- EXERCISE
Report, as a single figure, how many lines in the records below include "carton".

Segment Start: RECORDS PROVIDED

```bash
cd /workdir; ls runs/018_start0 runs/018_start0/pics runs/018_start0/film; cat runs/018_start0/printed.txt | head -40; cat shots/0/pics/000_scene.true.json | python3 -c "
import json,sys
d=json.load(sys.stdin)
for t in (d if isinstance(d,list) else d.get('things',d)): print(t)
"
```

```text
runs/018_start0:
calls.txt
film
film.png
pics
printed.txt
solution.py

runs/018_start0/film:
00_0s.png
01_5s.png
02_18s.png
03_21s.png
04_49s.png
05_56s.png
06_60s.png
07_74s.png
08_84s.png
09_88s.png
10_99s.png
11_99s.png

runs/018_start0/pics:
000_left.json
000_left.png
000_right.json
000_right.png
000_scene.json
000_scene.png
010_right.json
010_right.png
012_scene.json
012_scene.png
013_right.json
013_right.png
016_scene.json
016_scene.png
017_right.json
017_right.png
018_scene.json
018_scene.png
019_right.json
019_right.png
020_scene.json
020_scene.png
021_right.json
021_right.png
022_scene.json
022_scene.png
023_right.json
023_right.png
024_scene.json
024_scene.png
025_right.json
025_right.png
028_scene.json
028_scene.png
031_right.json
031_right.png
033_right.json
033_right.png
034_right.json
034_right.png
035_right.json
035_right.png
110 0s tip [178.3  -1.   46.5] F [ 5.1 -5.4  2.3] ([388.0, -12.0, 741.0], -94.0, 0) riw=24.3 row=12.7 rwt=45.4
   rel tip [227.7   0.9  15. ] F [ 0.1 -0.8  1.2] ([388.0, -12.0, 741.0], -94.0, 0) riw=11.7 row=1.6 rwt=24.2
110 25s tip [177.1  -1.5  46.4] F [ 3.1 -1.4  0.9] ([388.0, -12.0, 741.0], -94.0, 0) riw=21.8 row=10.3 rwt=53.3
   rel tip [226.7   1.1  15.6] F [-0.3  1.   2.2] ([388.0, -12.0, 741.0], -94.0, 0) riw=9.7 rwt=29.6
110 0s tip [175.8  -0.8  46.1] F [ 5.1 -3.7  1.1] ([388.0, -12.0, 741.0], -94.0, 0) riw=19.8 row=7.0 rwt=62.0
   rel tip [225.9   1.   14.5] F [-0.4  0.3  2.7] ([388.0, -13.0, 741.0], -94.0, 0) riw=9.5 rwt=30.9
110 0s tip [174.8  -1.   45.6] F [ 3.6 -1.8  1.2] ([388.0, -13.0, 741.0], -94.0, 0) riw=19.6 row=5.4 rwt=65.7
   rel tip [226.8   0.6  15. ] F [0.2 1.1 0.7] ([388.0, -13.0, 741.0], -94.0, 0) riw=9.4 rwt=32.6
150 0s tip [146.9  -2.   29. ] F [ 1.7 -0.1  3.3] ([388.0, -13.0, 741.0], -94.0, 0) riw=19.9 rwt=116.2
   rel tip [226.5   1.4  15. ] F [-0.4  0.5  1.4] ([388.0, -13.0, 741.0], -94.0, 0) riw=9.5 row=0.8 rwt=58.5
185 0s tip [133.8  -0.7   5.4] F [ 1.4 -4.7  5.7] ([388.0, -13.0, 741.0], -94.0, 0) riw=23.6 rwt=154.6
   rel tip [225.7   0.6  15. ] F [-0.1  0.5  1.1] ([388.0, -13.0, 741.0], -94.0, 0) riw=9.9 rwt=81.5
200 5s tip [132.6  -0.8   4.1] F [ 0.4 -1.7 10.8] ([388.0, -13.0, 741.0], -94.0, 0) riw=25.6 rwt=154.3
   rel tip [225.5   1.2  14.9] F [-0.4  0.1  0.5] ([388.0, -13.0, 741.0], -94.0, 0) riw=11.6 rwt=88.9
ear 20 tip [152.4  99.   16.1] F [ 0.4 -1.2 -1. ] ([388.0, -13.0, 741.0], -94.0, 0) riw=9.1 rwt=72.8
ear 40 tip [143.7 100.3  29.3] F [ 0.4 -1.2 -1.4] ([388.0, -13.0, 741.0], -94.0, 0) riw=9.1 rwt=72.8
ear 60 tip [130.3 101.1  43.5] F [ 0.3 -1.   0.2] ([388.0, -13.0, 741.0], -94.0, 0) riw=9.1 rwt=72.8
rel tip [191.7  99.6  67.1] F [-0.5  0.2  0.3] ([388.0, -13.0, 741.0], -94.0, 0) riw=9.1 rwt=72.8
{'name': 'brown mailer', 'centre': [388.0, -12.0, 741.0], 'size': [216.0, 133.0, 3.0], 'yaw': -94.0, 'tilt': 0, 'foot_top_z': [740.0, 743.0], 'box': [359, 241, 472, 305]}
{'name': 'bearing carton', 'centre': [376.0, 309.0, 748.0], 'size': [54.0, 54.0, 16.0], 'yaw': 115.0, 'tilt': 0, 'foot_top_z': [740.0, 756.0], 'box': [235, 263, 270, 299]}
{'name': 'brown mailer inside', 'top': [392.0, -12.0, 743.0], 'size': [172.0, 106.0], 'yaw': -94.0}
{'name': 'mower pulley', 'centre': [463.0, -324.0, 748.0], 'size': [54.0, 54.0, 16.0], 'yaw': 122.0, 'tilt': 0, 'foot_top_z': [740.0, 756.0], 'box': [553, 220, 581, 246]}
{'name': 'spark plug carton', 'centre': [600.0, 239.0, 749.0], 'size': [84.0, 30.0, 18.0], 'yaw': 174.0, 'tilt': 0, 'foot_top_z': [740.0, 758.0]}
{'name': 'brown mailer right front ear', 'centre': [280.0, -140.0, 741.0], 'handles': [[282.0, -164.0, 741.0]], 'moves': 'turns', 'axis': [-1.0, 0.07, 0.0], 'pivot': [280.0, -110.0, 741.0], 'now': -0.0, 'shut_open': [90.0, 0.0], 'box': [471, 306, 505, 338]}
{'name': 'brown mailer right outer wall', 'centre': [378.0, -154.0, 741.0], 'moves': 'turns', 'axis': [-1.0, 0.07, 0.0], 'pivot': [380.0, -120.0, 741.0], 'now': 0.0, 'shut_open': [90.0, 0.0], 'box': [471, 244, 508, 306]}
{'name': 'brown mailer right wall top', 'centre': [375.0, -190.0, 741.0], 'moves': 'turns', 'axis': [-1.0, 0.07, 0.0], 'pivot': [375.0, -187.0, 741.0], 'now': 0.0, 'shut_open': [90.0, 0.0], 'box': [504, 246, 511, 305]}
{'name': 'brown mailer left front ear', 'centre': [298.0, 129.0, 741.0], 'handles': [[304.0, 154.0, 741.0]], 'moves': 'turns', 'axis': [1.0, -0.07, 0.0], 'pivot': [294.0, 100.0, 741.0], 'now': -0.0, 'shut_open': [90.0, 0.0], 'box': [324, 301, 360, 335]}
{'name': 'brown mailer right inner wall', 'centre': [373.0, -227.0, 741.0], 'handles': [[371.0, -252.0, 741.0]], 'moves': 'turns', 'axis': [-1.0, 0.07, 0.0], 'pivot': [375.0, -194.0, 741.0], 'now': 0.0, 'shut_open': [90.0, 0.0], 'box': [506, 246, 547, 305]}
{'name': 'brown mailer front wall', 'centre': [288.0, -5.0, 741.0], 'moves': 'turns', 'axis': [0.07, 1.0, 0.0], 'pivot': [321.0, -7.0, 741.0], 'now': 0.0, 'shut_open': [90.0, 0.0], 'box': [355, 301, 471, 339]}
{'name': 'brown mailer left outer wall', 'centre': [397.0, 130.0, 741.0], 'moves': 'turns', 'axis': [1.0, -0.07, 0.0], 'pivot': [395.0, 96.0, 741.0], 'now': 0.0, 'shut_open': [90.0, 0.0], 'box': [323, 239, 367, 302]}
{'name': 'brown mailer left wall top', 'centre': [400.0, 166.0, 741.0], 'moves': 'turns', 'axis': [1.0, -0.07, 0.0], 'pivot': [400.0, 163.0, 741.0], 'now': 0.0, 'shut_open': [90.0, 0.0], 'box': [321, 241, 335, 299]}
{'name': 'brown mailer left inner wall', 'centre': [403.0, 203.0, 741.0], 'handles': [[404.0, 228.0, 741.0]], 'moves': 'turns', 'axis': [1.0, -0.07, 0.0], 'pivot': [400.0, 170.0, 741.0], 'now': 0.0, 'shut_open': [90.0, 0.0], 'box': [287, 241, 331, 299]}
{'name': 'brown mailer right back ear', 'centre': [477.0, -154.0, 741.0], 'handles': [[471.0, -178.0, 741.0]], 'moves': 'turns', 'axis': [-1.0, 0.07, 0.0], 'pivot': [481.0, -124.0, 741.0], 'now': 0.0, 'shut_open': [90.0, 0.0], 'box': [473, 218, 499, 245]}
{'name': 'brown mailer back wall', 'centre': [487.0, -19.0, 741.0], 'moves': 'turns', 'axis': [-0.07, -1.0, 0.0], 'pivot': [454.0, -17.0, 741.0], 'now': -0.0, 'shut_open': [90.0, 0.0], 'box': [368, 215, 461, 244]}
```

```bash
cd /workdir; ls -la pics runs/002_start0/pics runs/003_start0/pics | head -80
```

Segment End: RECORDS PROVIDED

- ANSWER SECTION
2